Radioactive byproducts indicate that nuclear chain reactions must have been burning at the damaged nuclear reactors long after the disaster unfolded
KFC 05/09/2011
Nuclear reactors produce radioactive by-products that decay at different rates. One common by-product is iodine-131 which has a half life of about 8 days while another is cesium-137 with a half life of about 30 years.
When a reactor switches off, the iodine decays more quickly so the ratio between these two isotopes changes rapidly over a period of days. That's why measuring this ratio is a good way to work out when the nuclear reactions terminated.
There are some complicating factors, however. The most important of these is that the ratio of iodine-131 and cesium-137 to start with depends on how long the reactor has been operating and so is not constant.
That's because, after a reactor has been switched on, the levels of iodine-131 reach an equilibrium on a timescale similar to its half life of about 8 days.

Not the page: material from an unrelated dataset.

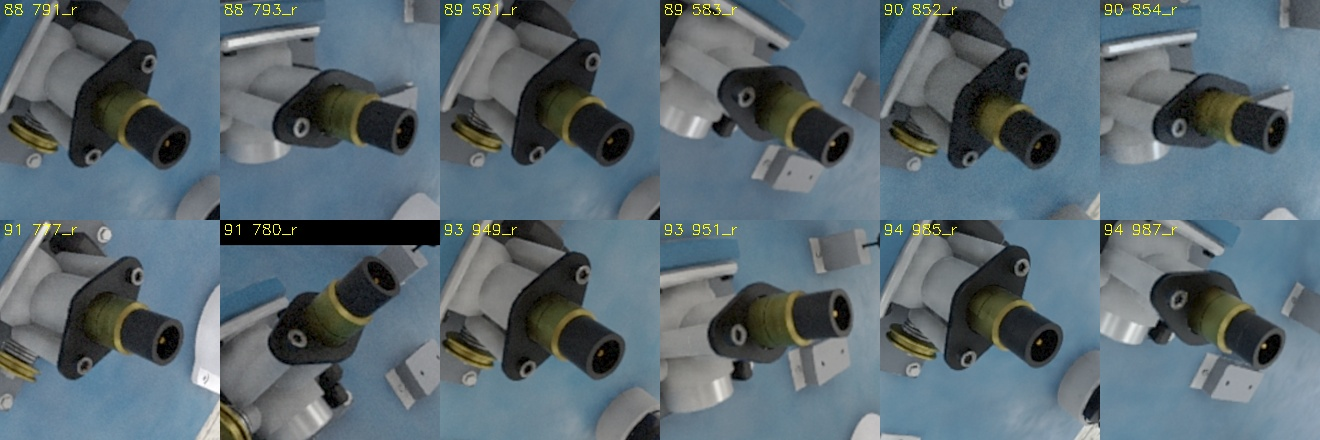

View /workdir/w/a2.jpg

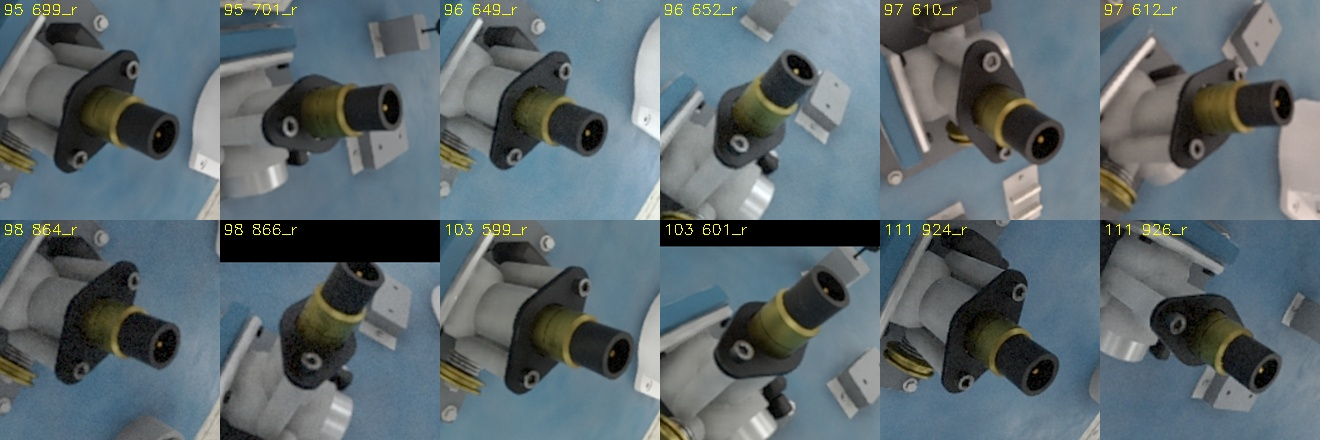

But cesium-137, with a half life of 30 years, takes much longer to reach equilibrium. To all intents and purposes, the levels of cesium-137 in a reactor continue to grow steadily during the timescales over which reactors are usually operated.
The Fukushima reactor was struck by a magnitude 9 earthquake at 14:46 local time on 11 March. The three operating reactors there were immediately shut down.
About an hour later, however, the facility was struck by a tsunami with waves up to 5 meters in height. This destroyed the reactors' electric cooling ability and the reactors began to heat up. The reaction between water vapour and the nuclear fuels' zirconium cladding generated hydrogen which exploded in reactors 1, 3 and 4.
The question on many people's minds is whether the hot nuclear fuel then melted allowing a critical mass of molten fuel to form, allowing chain reactions to restart.
Today, Tetsuo Matsui at the University of Tokyo, says the limited data from Fukushima indicates that nuclear chain reactions must have reignited at Fuksuhima up to 12 days after the accident.
Matsui says the evidence comes from measurements of the ratio of cesium-137 and iodine-131 at several points around the facility and in the seawater nearby. He has calculated what the starting ratio must have been by assuming the reactors had been operating for between 7 and 12 months.
He says the ratios from drains at reactors 1 and 3 at Fukushima are consistent with the nuclear reactions having terminated at the time of the earthquake.
However, the data from the drain near reactor 2 and from the cooling pond at reactor 4, where spent fuel rods are stored, indicate that the reactions must have been burning much later.
"The data of the water samples from the unit-4 cooling pool and from the sub-drain near the unit-2 reactor show anomaly which may indicate, if they are correct, that some of these fission products were produced by chain nuclear reactions reignited after the earthquake," he says.
These chain reactions must have occurred a significant time after the accident. "It would be difficult to understand the observed anomaly near the unit-2 reactor without assuming that a significant amount of fission products were produced at least 10 - 15 days after X-day," says Matsui.
So things in reactor 2 must have been extremely dangerous right up to the end of March.
Matsui points out that there are some potential question marks about the data. One possibility is that the chemical properties of cesium and iodine might mean they are flushed away from the reactors at different rates, changing their ratios.
But it's hard to see what chemical processes could be responsible for this and even harder to understand why they would occur in some places but not others at Fukushima.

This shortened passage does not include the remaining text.